The new serial, 'Trilby,' was from the beginning a success, and indeed the first half of the story, which is by far the better, marked a great advance upon its predecessor. The picture drawn, with loving hand, of the young Englishmen working in the French painter's studio in Paris, and reproducing, though with obvious embellishments, the author himself and various old friends and associates, including Frederick Walker (recognisable in many traits of temperament and physique in the character of Little Billee), was indeed, in its chief features, an actual transcript of du Maurier's Quartier Latin experiences during his year in Gleyre's studio. Hardly a humorous incident or detail related was new to the present writer, who had heard them from du Maurier's lips many years before 'Trilby' was written or imagined. They form a picture of la vie de Bohème from an Englishman's standpoint and slightly idealised ; and though lacking the inventive genius of Henri Miirger, yet drawn with less cynicism in the humour, and set in an atmosphere of genuine tenderness and pathos. For the real charm of the story lies in the character of Trilby herself an absolutely original creation, the gradual development of whose better nature under the influence of her three devoted English friends is an achievement not unworthy of the greatest modern masters of fiction. It is to be noted that the supernatural element in du Maurier's romances, to which he apparently looked in the first instance for their attractiveness, in no case justified his expectation. His truest success was attained when he trusted most simply and frankly to his human sympathies, and to the 'familiar matter of to-day.'

The melodrama of M. Svengali and the hypnotic impossibilities attributed to him did not, even when the story was dramatised, it may be safely said, form the real attraction of the performance. As to the chief personages in ' Trilby,' the Laird was drawn in all essential particulars from the late Mr. T. R. Lament, du Maurier's fellow-student in Paris, and afterwards associate of the Royal Water-Colour Society, who remained his intimate friend in after life, and survived him only a few months. The large drawing in 'Trilby' of the head of the Laird is an excellent likeness of Mr. Lamont. The character of Taffy was drawn from more than one original. The chief of these was a very splendidly built and handsome athlete, the friend of Mr. Thomas Armstrong and (Sir) Edward Poynter, who shared a studio with them in Paris after du Maurier's removal to Antwerp. Frederick Walker (the original of Little Billee) was some six years the junior of du Maurier, and was never one of the Paris company.

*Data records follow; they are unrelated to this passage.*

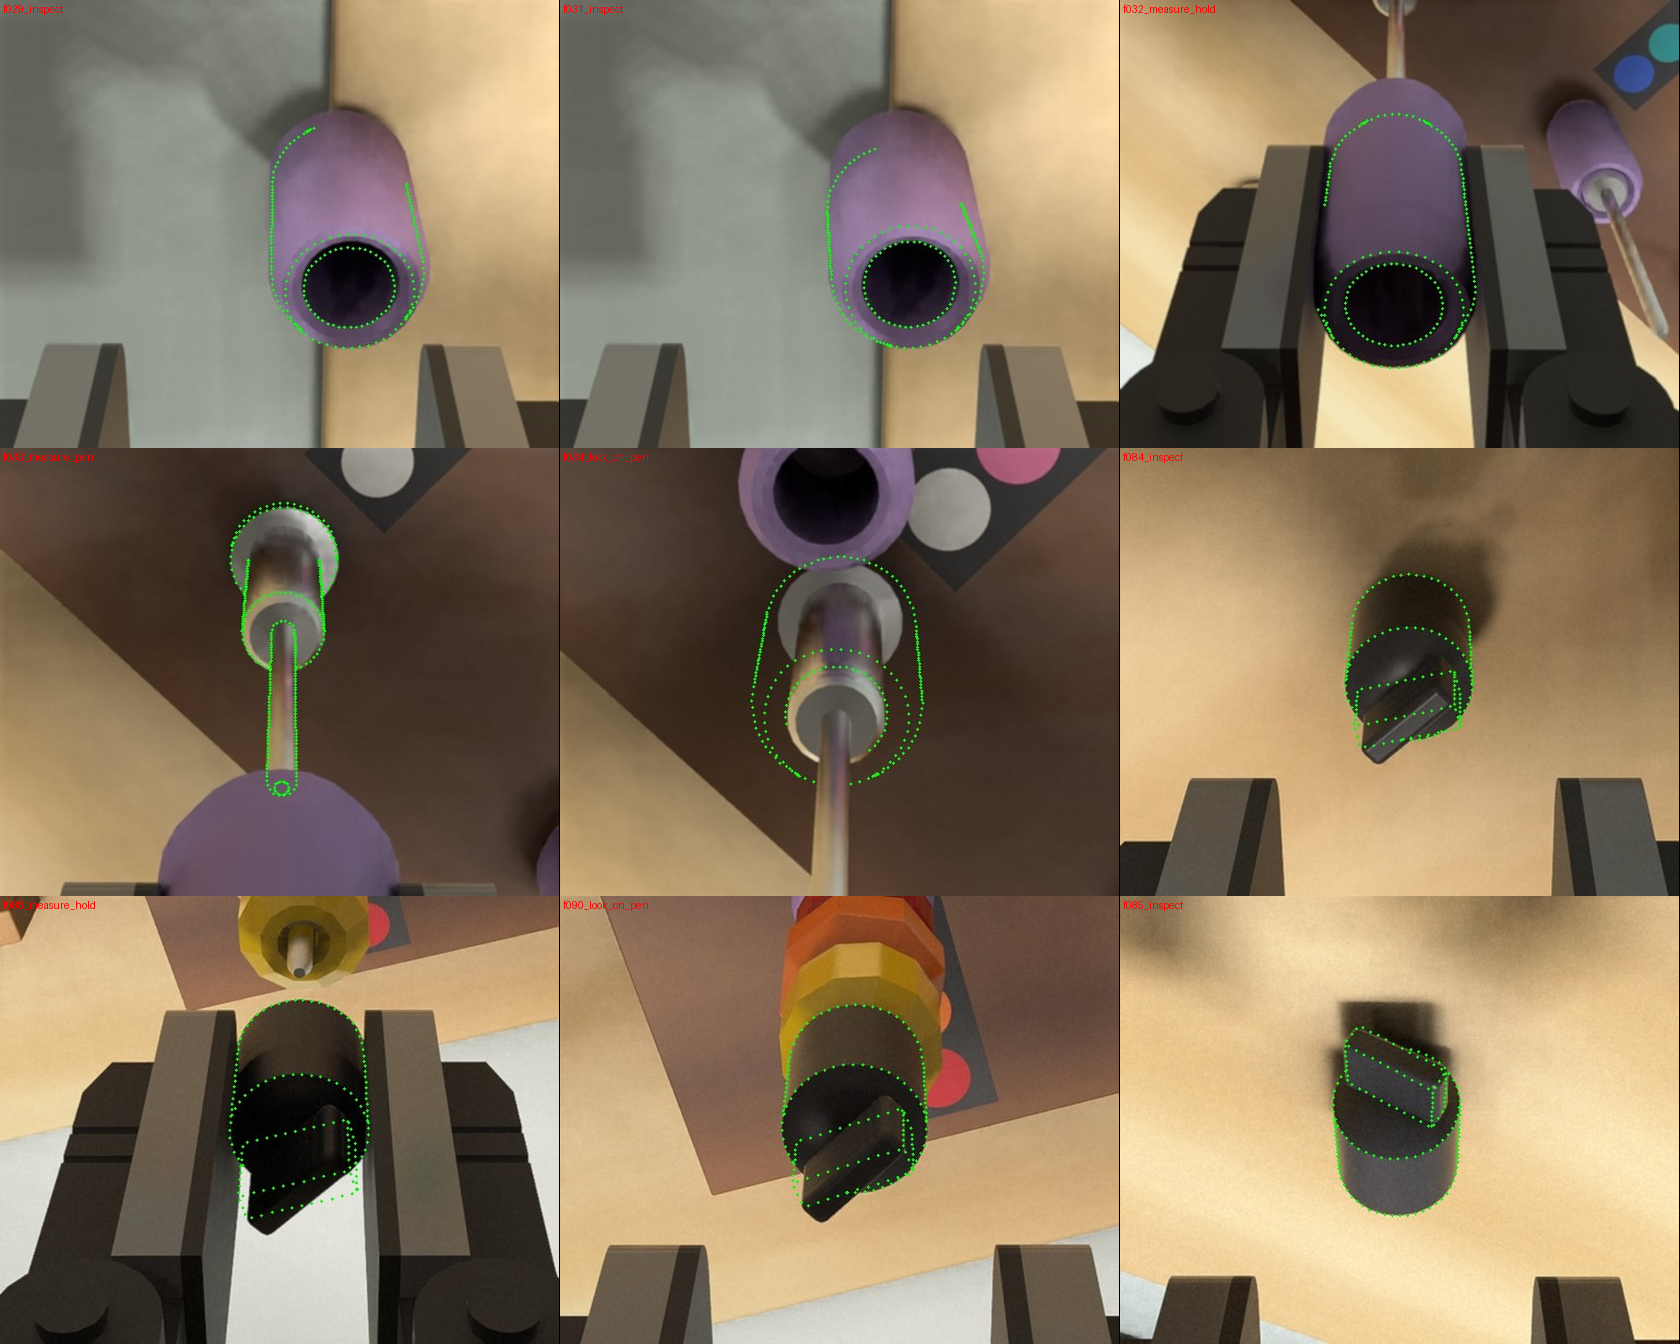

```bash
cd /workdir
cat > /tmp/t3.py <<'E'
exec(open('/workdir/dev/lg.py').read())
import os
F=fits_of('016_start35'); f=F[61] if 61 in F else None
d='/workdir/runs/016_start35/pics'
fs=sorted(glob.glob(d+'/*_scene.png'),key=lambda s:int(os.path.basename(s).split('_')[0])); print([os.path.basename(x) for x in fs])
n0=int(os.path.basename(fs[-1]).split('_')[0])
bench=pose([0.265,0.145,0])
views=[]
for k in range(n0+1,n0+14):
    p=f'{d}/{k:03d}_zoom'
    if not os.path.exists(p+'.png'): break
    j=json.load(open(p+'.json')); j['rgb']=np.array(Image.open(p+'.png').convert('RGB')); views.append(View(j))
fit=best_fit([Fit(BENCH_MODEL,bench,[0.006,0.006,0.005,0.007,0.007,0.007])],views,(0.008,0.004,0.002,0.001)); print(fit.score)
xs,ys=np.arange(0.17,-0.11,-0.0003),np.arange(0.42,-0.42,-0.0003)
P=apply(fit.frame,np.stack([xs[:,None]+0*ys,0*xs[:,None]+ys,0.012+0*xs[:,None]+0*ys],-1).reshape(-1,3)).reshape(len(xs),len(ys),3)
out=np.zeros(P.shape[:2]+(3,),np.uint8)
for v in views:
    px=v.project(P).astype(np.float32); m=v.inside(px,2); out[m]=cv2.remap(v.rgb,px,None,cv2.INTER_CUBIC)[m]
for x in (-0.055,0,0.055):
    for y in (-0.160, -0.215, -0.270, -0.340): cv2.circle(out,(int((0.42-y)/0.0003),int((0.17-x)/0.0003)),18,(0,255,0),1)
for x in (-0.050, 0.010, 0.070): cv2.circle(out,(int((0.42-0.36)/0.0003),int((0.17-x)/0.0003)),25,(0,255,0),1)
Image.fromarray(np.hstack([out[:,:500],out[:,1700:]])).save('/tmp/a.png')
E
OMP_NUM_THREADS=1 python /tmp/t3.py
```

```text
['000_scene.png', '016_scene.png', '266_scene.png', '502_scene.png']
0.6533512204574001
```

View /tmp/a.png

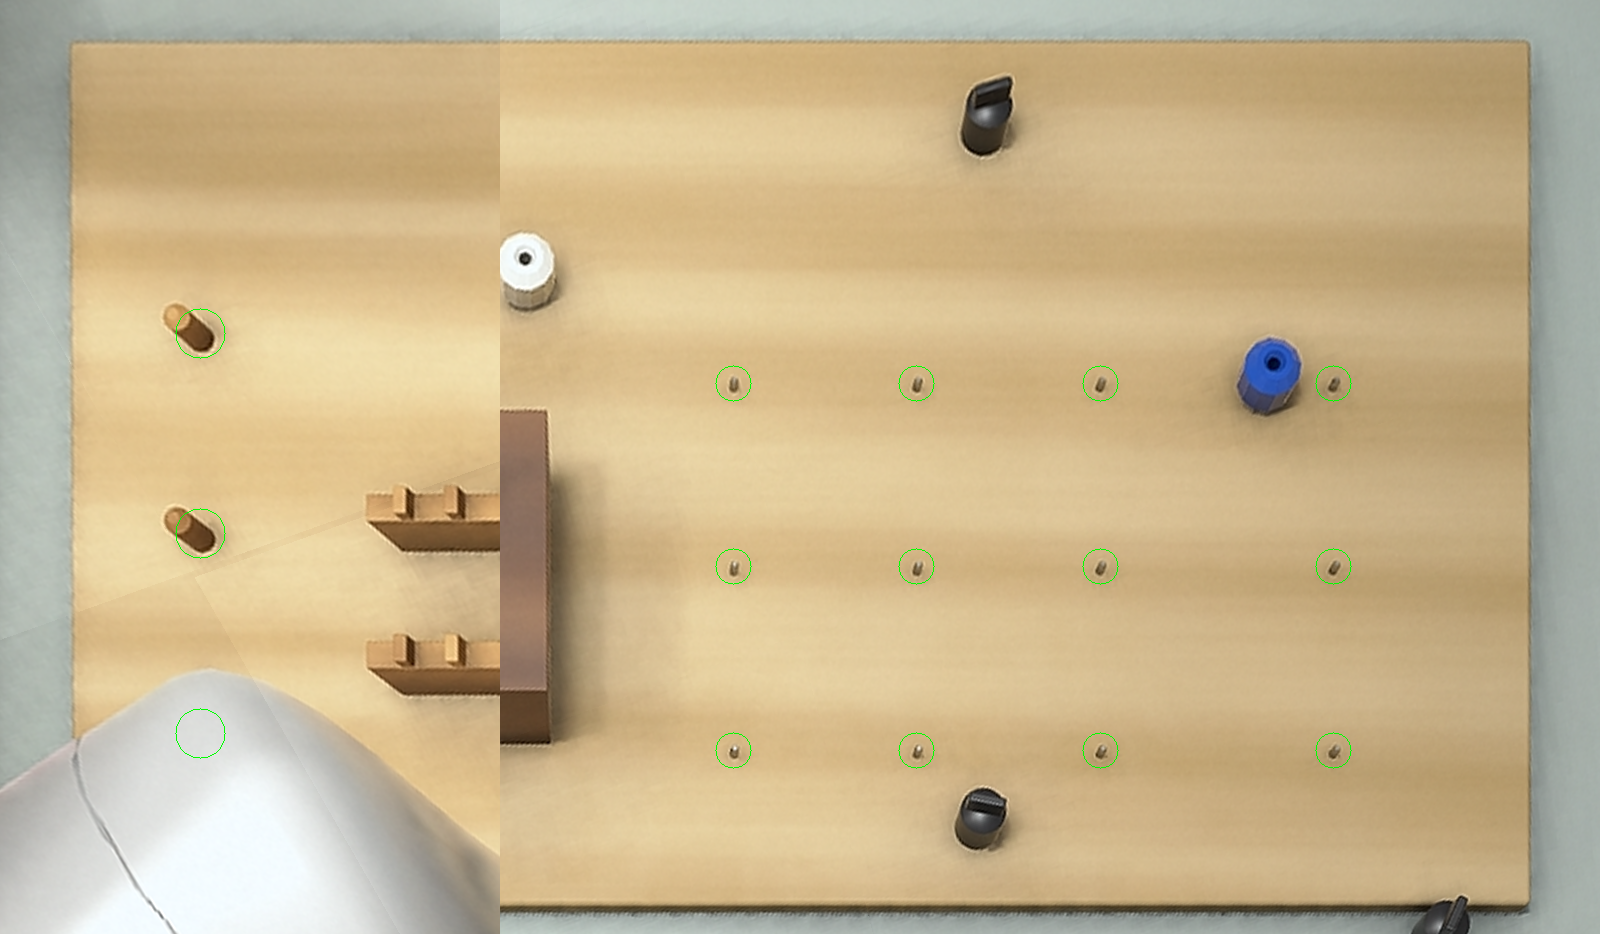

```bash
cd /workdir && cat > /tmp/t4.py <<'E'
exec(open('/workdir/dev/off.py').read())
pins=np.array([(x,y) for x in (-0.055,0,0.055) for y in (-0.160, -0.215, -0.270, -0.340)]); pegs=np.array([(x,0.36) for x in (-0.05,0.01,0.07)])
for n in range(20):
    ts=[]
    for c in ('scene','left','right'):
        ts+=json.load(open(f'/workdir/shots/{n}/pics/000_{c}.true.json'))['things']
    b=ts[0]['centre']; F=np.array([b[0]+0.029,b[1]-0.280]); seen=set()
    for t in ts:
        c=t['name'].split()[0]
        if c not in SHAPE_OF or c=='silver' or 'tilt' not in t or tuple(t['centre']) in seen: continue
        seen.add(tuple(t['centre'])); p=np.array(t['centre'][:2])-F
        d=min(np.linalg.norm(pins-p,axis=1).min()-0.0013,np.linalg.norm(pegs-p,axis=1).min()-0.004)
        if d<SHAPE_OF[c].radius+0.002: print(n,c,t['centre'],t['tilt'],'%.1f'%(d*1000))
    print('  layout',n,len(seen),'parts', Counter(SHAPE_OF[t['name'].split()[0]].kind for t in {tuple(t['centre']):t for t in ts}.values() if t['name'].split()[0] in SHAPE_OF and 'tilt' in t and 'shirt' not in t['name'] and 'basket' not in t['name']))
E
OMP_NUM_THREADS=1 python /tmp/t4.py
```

The success of the story, starting in America, and passing speedily to England, proved overwhelming. When reissued in book form, it passed rapidly from edition to edition; and .the author's share of the profits soon sufficed to free him from any anxieties as to the future fortunes of his family. And these gains were to receive considerable additions from the successful dramatisation of the story, in the first instance in America, under the skilful hands of Mr. Paul M. Potter. The play was first produced in London by Mr. Beerbohm Tree at the Haymarket Theatre, of which he was then lessee, in the autumn of 1895, and was acted for six months to overflowing houses Mr. Tree playing Svengali, Miss Dorothea Baird Trilby, and Mr. Lionel Brough and Mr. Charles Allan, as well as the author's son, Mr. Gerald du Maurier, adding materially to the strength of the cast.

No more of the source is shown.